Several times in his teenage life my disabled son has asked me, “What is my purpose?” His question is very individual: he is not asking about the purpose of life, he is seeking the purpose of his life. As his dad, I try to have an answer for him each time, and I try to change it up a bit, not saying the same things over and over. My other kids who are not disabled would be impressed, I think I was more of broken record at times in my answers to their repeated questions. But it is a good question after all, and one that crosses all of our minds from time to time.
From his earliest years in his growing abilities to communicate, he started asking this question in his personal search to figure out where he fit into the scheme of things. By age 9 when he was able to use his assisted communication device he understood that his life was different, that his disabilities separated him out from other kids, and he wanted to learn and be of some contributing use to society.
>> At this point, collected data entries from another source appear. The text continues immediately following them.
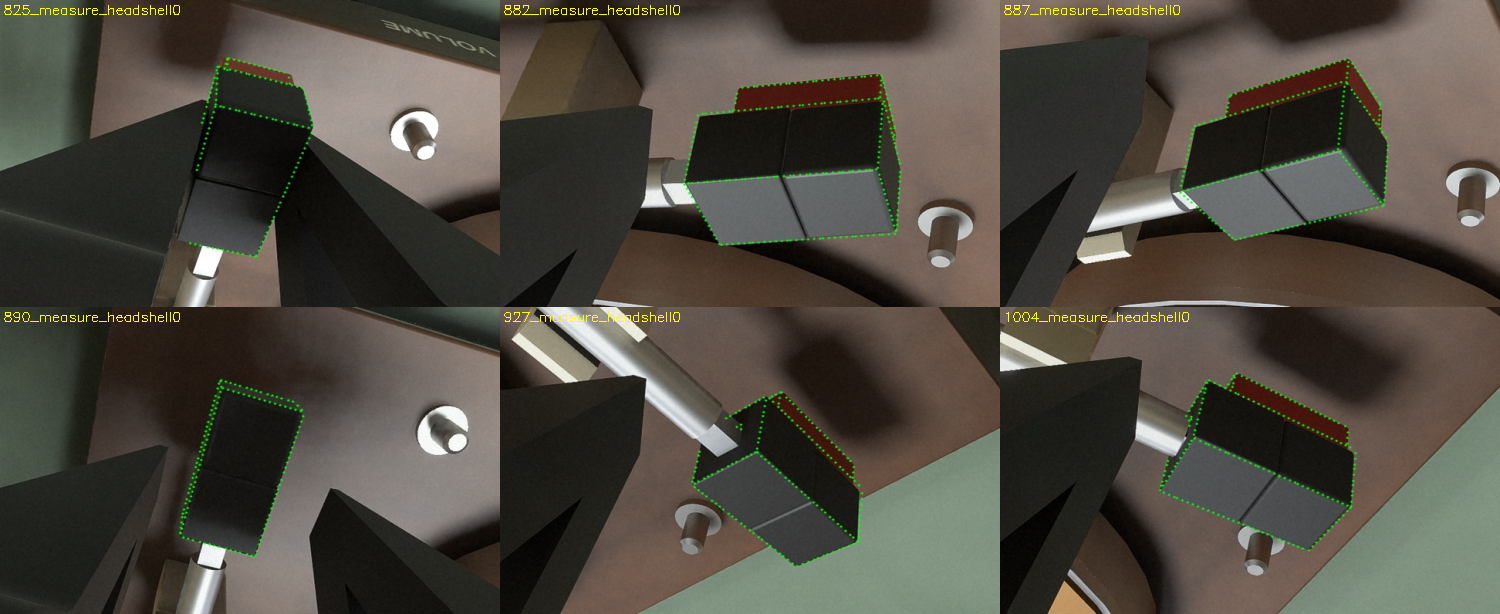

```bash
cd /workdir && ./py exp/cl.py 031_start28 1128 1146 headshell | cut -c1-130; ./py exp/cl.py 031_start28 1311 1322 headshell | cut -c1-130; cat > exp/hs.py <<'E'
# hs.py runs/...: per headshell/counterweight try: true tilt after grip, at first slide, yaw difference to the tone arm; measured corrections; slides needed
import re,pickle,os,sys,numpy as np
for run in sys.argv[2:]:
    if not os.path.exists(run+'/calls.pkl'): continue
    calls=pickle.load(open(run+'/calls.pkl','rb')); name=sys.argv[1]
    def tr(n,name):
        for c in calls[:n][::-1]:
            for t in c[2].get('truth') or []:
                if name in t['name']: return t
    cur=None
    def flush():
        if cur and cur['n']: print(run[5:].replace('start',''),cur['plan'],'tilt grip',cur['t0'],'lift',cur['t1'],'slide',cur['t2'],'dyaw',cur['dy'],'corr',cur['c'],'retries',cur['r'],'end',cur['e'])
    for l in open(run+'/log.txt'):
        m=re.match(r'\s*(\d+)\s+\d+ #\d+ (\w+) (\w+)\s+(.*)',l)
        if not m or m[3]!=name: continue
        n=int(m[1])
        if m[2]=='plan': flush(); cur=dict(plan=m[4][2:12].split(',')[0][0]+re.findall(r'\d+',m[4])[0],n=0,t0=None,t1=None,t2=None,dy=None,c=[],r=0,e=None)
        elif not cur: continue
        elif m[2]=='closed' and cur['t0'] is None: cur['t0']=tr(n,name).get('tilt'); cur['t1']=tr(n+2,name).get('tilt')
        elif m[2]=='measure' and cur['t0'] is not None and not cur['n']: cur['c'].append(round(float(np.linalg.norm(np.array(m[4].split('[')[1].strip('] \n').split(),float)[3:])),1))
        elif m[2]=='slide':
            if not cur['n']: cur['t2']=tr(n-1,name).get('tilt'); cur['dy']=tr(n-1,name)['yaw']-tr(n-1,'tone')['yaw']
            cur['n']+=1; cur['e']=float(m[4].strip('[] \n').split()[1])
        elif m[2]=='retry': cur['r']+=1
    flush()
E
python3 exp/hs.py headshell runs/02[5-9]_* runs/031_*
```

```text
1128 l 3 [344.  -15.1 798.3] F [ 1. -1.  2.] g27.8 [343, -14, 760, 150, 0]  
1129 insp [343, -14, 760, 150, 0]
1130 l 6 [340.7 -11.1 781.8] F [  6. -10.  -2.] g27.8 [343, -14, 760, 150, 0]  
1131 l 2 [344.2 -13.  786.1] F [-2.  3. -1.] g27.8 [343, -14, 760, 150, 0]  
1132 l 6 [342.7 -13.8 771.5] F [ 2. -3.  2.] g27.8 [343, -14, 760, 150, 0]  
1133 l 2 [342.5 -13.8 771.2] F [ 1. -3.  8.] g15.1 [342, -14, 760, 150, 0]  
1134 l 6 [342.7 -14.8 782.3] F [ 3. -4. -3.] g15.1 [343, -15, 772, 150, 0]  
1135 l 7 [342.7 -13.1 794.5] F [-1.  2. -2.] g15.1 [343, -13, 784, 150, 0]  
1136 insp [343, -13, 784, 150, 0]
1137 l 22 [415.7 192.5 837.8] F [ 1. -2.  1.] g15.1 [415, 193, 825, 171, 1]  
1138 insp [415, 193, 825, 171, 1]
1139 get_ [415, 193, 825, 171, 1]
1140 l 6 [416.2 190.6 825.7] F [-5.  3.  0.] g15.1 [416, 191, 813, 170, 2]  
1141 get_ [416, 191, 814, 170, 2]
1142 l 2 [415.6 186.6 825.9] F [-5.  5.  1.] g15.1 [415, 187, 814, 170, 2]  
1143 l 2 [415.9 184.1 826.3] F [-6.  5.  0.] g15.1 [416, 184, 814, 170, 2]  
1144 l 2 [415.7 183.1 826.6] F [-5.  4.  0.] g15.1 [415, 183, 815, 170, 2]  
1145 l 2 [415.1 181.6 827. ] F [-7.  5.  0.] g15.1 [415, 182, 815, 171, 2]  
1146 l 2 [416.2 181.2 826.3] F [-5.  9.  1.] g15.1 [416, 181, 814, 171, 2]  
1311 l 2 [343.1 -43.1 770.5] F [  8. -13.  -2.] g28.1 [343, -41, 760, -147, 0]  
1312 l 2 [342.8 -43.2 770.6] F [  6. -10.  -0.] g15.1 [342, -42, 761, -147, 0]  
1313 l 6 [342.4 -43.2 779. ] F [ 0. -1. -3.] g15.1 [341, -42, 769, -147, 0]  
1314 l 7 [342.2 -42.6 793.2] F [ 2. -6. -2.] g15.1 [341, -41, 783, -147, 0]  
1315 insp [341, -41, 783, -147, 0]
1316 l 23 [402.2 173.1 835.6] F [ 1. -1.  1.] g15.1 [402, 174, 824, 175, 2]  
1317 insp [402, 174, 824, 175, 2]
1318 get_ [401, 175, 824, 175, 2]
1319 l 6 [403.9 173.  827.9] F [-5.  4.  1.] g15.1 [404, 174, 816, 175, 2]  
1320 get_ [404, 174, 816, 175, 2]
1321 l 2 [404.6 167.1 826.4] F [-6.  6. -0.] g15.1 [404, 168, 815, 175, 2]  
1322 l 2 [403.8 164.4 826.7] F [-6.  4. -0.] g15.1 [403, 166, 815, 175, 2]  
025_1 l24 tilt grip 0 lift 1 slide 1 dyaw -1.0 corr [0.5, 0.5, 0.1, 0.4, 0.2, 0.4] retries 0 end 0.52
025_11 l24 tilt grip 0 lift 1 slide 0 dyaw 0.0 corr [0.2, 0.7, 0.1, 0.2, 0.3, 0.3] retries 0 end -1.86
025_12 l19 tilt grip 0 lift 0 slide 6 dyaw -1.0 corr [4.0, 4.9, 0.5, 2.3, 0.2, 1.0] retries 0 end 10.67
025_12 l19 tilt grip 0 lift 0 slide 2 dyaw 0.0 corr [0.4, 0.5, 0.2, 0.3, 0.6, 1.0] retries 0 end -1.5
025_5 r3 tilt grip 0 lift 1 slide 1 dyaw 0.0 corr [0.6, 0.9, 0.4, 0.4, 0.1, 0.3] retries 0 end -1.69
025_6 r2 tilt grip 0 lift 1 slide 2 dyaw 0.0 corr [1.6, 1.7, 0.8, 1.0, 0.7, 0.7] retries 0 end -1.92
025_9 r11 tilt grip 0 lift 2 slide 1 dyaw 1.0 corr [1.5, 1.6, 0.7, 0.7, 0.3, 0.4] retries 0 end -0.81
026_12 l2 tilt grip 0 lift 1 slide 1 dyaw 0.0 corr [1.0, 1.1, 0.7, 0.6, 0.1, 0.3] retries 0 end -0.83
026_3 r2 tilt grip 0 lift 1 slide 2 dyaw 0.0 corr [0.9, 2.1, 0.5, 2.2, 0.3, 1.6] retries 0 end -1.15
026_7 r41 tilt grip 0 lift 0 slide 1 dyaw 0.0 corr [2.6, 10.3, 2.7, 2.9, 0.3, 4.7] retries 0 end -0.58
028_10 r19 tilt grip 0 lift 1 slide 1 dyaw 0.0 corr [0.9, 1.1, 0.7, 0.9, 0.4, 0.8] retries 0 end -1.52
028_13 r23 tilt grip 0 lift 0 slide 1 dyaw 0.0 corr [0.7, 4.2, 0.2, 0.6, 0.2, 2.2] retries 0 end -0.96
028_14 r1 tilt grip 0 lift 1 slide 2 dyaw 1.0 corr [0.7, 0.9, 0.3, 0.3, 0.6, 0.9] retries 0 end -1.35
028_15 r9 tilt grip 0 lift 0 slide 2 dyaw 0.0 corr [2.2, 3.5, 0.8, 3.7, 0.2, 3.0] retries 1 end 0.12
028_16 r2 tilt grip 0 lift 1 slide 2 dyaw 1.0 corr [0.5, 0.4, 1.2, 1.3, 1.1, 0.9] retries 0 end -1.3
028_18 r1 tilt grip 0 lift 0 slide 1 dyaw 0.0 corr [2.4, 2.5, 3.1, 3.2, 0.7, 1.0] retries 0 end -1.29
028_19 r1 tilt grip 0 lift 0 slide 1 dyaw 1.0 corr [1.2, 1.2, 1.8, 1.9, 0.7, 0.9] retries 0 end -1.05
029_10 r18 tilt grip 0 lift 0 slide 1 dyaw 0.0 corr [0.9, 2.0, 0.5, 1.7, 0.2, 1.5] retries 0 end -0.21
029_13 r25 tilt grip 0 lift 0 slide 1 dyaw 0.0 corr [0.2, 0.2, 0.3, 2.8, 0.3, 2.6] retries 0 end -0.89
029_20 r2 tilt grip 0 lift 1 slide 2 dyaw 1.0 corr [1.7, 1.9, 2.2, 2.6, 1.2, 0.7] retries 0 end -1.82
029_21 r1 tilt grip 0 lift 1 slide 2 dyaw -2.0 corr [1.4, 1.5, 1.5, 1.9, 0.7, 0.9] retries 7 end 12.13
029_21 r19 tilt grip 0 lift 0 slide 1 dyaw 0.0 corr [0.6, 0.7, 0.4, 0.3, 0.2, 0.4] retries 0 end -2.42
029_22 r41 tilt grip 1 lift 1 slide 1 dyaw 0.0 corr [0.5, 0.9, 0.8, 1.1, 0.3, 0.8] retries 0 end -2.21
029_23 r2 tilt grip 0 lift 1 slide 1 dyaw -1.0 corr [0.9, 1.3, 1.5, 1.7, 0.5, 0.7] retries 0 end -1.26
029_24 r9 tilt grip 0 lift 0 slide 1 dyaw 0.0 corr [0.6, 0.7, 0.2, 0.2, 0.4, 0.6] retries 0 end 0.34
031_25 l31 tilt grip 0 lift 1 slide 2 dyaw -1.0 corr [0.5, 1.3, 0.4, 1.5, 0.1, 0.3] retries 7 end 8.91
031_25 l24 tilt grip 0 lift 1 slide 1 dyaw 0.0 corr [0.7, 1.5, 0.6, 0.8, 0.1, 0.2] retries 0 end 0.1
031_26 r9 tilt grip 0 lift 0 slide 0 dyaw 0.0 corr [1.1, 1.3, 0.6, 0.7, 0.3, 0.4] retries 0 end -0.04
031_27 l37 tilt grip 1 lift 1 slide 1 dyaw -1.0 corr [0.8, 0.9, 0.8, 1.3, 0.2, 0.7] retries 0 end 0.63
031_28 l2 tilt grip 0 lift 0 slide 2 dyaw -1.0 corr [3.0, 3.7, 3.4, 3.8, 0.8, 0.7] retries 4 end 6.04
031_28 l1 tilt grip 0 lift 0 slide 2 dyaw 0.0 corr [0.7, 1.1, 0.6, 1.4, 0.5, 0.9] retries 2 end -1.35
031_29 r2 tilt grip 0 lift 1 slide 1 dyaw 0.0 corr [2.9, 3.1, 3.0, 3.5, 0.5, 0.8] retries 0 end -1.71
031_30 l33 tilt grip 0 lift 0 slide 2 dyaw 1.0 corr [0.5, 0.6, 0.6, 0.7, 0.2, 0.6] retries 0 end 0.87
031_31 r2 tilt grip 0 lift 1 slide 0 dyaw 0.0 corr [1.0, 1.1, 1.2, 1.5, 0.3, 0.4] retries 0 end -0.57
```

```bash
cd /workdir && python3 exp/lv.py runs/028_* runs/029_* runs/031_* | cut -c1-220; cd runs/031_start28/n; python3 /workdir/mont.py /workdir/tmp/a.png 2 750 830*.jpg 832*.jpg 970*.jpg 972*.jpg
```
One of the things he decided to do was write First Lady Laura Bush of then President George Bush. Somehow he had learned that she had a background in education, and he decided to go straight to the top to ask for help and advice. We sent his letter off to the White House, and a couple of weeks later much to our astonished surprise we received a call from Mrs. Bush’s secretary. Laura Bush had received his letter, wanted to acknowledge it, and let my son know that she shared his concerns about good education for the disabled, most specifically in my son’s situation, the deaf-blind. A few days later a personal letter and White House souvenirs arrived. I don’t get into politics, ever, but regardless of any opinions I may or may not have had about the Bush presidency, my estimation for Mrs. Bush shot through the roof.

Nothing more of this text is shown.